As Beckage & Gross point out, there is some debate about how best to define transitive overyielding in biodiversity experiments. The situation in an agricultural setting is relatively clear: for a farmer the question is whether a mixture can overyield the most productive monoculture. However, in a nonagricultural setting the choice is less clear, because, in principle, every monoculture provides a potential benchmark for comparison (Hector et al., 2002). When would it not make sense to select the species that is highest yielding in monoculture as the benchmark? One situation occurs when the species that is highest yielding in monoculture is not highly abundant in mixture. Abundance is often taken as being inversely related to extinction risk (small populations are usually more likely to become extinct) so that a species that is not highly abundant in the original community may be one of the species that is lost. In this case, it would make no sense to take this species as a benchmark, no matter how high yielding it is in monoculture, since it is not present in the later depauperate community (Hector et al., 2002).

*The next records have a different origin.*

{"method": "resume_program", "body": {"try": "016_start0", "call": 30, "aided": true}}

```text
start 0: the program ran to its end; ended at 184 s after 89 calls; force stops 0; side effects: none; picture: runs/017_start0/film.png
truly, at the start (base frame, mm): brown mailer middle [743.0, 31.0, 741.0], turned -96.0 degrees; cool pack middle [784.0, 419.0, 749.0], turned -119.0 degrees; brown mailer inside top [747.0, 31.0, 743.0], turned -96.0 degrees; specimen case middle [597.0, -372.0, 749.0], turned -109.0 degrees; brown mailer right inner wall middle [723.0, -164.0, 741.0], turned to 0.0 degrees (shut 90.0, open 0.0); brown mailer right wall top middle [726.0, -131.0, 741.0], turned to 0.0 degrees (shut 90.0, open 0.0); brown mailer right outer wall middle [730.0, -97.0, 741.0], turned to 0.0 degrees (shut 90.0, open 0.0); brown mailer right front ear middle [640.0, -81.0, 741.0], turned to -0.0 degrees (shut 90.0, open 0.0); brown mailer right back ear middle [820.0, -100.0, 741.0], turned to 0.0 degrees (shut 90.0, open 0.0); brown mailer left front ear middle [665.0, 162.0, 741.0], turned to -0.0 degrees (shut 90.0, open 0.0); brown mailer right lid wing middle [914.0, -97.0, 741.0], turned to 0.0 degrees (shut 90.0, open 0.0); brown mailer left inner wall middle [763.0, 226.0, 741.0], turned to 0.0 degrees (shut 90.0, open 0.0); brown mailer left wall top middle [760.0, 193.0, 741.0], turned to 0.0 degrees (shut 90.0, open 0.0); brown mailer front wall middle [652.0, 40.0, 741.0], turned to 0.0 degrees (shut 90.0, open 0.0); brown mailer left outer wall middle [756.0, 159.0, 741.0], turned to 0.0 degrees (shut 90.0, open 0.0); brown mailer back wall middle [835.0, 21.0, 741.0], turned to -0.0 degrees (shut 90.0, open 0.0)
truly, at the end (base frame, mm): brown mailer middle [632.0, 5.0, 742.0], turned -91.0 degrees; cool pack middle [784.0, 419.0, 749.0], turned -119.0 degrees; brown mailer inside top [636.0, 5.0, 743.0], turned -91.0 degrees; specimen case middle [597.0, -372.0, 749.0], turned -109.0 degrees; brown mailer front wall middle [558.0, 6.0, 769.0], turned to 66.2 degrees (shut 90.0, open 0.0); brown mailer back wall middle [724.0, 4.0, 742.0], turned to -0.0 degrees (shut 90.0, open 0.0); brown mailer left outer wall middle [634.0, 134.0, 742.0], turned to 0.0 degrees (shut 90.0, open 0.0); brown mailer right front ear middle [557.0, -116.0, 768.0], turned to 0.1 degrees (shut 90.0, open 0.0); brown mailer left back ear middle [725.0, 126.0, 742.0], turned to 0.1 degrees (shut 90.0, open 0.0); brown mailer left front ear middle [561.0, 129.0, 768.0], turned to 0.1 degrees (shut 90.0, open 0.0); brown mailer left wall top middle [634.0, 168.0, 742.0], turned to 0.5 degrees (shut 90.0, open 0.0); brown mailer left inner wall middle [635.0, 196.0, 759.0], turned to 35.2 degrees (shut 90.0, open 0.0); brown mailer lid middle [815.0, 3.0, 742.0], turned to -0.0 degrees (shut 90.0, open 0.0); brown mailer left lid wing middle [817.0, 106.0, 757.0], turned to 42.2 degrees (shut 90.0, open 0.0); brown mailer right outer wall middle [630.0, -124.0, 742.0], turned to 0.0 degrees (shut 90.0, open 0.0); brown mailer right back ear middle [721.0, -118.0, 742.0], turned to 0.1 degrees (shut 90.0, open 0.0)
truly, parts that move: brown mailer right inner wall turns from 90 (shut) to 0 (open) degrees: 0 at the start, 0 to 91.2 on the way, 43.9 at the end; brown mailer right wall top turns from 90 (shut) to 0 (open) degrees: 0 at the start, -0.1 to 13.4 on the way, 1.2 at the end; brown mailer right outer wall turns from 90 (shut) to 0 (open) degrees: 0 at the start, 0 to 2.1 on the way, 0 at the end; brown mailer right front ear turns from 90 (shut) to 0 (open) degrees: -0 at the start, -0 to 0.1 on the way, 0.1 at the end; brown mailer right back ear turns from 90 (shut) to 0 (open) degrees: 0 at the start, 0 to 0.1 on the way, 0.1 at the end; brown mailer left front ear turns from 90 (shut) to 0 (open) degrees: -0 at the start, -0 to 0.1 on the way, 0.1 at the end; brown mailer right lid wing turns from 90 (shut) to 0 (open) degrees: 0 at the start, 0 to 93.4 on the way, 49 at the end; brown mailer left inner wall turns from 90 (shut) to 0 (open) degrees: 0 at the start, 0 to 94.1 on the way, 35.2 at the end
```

Overyielding and species coexistence: future perspectives
The new theoretical analysis by Beckage & Gross produces results largely in accord with Loreau (2004): a striking parallel between the conditions necessary for stable coexistence and those that generate overyielding. However, transitive overyielding will only occur under certain conditions, and situations are possible in which diversity and ecosystem functioning are not positively linked (Mouquet et al., 2002; Loreau, 2004). Further exploration of the conditions necessary for both overyielding and coexistence in different theoretical frameworks will provide a solid basis for the interpretation of biodiversity experiments and help to put the experimental results into the broader framework of community ecology.